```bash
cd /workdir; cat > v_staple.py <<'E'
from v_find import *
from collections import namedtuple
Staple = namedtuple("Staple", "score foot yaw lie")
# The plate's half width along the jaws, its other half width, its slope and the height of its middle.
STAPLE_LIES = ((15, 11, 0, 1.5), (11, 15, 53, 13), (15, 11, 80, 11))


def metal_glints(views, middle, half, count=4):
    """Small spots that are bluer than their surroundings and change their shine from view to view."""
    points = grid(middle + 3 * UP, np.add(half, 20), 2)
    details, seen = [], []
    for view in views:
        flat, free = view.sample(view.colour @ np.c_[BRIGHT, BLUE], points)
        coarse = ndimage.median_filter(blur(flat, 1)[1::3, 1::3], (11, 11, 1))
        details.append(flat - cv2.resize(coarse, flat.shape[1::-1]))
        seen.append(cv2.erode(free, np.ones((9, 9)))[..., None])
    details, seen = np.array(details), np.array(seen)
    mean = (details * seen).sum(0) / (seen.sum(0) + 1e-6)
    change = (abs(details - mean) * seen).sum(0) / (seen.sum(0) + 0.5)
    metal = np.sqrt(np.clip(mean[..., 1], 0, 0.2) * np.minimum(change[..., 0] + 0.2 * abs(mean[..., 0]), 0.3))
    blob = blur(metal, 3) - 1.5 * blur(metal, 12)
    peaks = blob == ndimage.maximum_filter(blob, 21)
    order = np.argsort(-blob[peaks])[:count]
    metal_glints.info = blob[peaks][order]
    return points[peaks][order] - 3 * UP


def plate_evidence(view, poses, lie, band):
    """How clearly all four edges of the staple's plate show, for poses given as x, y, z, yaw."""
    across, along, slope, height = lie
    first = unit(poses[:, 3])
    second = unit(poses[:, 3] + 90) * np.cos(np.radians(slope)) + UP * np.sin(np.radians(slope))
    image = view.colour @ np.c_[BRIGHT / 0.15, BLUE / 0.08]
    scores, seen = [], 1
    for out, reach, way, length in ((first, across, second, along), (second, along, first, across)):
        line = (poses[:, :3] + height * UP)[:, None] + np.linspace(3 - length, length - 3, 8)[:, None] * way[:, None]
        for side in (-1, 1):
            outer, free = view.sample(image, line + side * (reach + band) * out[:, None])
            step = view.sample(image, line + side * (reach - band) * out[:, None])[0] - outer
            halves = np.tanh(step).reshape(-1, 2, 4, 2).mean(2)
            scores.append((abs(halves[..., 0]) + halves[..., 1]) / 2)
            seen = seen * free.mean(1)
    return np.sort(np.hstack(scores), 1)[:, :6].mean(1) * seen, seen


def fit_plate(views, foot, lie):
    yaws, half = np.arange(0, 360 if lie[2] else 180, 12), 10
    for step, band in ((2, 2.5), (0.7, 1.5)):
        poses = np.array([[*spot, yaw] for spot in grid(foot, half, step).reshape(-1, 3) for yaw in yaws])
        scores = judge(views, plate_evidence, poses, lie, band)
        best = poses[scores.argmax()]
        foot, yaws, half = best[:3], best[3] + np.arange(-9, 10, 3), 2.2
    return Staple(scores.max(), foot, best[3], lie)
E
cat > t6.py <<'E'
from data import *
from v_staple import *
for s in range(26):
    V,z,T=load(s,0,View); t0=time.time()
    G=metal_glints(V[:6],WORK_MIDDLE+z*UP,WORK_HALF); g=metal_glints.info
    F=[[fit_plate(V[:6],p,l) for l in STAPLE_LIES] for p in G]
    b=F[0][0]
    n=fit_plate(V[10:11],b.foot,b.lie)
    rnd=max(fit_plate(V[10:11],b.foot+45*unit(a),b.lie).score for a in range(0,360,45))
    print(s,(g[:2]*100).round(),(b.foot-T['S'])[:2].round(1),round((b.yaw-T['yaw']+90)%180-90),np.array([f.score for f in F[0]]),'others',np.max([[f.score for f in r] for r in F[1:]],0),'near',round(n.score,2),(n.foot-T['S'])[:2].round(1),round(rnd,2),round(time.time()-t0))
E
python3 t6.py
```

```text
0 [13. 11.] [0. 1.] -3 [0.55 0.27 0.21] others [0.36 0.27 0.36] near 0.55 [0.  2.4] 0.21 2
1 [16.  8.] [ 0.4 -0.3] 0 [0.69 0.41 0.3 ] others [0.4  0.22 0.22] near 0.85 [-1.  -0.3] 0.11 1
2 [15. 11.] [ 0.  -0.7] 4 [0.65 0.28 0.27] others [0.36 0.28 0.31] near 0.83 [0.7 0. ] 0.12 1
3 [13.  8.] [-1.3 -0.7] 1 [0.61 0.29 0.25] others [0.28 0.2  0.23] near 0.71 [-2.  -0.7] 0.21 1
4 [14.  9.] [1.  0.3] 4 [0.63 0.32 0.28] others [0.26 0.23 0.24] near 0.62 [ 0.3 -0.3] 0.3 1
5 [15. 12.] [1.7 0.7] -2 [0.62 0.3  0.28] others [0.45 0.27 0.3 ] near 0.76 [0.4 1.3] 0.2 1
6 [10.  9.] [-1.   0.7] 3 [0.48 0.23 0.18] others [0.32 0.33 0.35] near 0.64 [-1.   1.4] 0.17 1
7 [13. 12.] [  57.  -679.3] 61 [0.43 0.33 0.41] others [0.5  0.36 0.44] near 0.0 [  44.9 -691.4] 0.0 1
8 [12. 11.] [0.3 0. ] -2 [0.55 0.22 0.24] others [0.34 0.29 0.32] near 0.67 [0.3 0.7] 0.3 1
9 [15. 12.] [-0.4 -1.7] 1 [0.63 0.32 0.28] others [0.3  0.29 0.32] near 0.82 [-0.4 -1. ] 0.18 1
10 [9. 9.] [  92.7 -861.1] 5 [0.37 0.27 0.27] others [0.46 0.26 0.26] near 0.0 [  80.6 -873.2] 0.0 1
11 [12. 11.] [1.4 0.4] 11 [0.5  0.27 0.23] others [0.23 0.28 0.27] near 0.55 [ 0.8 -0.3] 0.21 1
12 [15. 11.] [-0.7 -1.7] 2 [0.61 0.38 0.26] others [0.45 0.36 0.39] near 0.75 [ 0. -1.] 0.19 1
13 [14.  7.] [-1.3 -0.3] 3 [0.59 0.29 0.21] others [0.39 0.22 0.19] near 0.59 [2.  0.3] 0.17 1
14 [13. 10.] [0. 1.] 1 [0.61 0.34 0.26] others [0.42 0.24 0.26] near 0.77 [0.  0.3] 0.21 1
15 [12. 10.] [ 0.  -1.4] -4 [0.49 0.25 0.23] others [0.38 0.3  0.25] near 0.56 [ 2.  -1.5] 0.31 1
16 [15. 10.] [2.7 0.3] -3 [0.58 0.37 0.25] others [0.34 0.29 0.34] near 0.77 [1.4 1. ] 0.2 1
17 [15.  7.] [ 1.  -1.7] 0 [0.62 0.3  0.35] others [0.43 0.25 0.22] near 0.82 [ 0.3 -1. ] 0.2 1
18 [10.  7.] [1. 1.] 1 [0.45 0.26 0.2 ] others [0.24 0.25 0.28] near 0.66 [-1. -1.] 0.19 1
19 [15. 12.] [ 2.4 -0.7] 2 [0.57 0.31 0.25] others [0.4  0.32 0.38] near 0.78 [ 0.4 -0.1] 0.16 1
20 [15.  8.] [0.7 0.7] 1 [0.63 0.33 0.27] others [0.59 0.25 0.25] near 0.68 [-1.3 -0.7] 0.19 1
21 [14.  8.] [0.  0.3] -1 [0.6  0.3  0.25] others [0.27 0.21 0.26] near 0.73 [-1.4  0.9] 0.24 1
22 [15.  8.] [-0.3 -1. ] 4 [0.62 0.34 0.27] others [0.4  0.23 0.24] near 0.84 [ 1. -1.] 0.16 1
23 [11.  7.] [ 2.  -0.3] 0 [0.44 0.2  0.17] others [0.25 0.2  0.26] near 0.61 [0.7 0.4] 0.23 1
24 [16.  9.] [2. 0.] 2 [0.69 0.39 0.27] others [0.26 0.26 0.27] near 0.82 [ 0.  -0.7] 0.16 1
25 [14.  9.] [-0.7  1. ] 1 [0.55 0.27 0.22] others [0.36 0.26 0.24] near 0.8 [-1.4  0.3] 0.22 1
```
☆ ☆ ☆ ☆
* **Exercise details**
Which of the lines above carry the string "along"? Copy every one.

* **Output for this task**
# The plate's half width along the jaws, its other half width, its slope and the height of its middle.
    across, along, slope, height = lie
    for out, reach, way, length in ((first, across, second, along), (second, along, first, across)):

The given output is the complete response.